Blue-chip client base drives confidence on revenue, cash flow predictability: BIL has a blue-chip client base, with Bharti Airtel (directly), Vodafone India and Idea Cellular (indirectly) accounting for a major portion of tenancy and revenue.

For 1HFY13, Bharti Airtel accounted for 62.1% of BIL’s standalone revenue, while for associate company Indus Towers, Bharti, Vodafone and Idea accounted for a lion’s share of revenue. Going forward, given that Bharti is the majority shareholder in BIL and with Bharti, Vodafone and Idea being majority shareholders in Indus, it is more likely that these operators will route their expansion plans through BIL and Indus rather than through rival tower companies. This is a key factor that drives confidence on revenue and cash flow predictability for BIL.

RoE to get a boost from lower interest costs, higher profitability: In FY12, BIL’s RoE stood at a low 5.3%. This was on account of low interest burden ratio (81.2%) and lower EBIT margin (14.7%). Going forward, we expect RoE to inch up, aided by falling interest costs (leading to higher PBT/PBIT ratio) and rising EBIT margin due to higher tenancy ratio.

We expect interest burden ratio (PBT divided by PBIT) to rise from 81.2% in FY12 to 99.1% on FY22E, and EBIT margin to touch 44.3% in FY22E (14.7% in FY12), thereby leading RoE to rise to 19.0% in FY22E.

Outlook and valuation: We have valued BIL via the DCF method. Given good revenue predictability owing to the long-term nature of MSAs, improving margins due to higher tenancy ratio, falling capex intensity and rising FCF, we believe DCF is the best way to value a tower company like BIL. Our WACC is 12.7% owing to low debt-equity ratio of 0.2x, with post-tax cost of debt at 7%. We assume 0.8x  beta, which is the average of the betas of global peers American Tower, SBA Communications and Crown Castle. We take 8% as risk-free rate and 8% as equity risk premium. Thus, cost of equity (CoE) works out to 14.4%. We assume 3%
terminal growth.

Thus, present value (PV) of FCF until FY22E works out to Rs270.7bn, while PV of the terminal value is Rs254.6bn, implying total EV of Rs525.4bn. Adjusted for net debt, total equity value is Rs556.4bn, implying a fair value of Rs278. This implies a 32% upside from the lower end and a 16% upside from the upper end of the IPO price band. Therefore, we recommend investors to subscribe to the IPO.

Company Background
Bharti Infratel is a provider of tower and related infrastructure and on a consolidated basis, it is one of the largest tower infrastructure providers in India, based on the number of towers that Bharti Infratel owns and operates and the number of towers owned or operated by Indus, that are represented by Bharti Infratel’s 42% equity interest in Indus. The business of Bharti Infratel and Indus is to acquire, build, own and operate tower and related infrastructure. Bharti Infratel and Indus currently provide access to their towers primarily to wireless telecommunications service providers on a shared basis, under long-term contracts and we believe that there exists the possibility of providing additional services such as signal transmission and first level maintenance services in relation to customer equipment at towers. Bharti Infratel’s and Indus’ three largest customers are Bharti Airtel (together with Bharti Hexacom), Vodafone India and Idea Cellular, which are the three leading wireless telecommunications service providers in India by wireless revenue. (Source: TRAI)
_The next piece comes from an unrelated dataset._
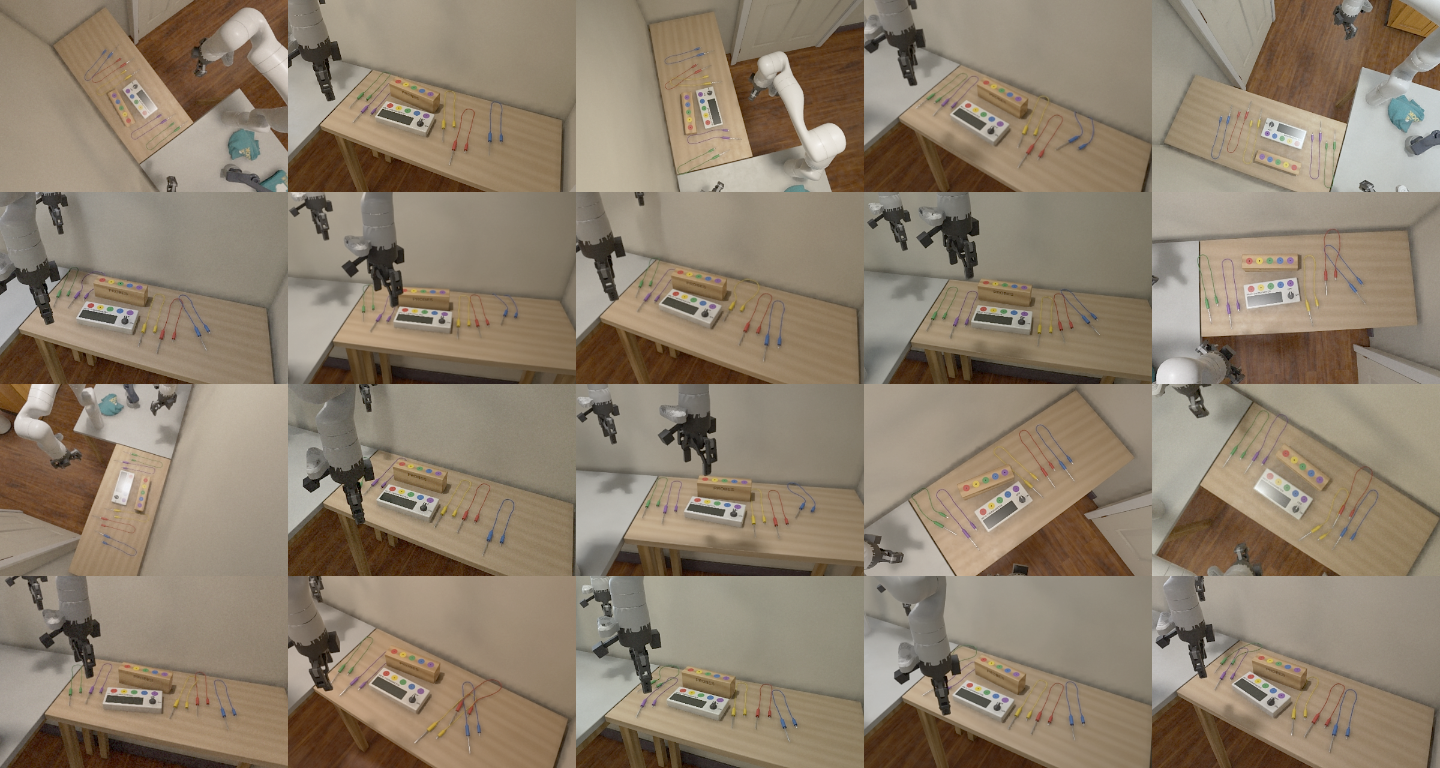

Bharti Infratel has a nationwide presence with operations in all 22 telecommunications Circles in India, with Bharti Infratel’s and Indus’ operations overlapping in four telecommunications Circles. As of September 30, 2012, Bharti Infratel owned and operated 34,220 towers in 11 telecommunications Circles while Indus operated 1,10,651 towers in 15 telecommunications Circles. With Bharti Infratel’s towers and Bharti Infratel’s 42% interest in Indus, it has an economic interest in the equivalent of 80,656 towers in India as of September 30, 2012.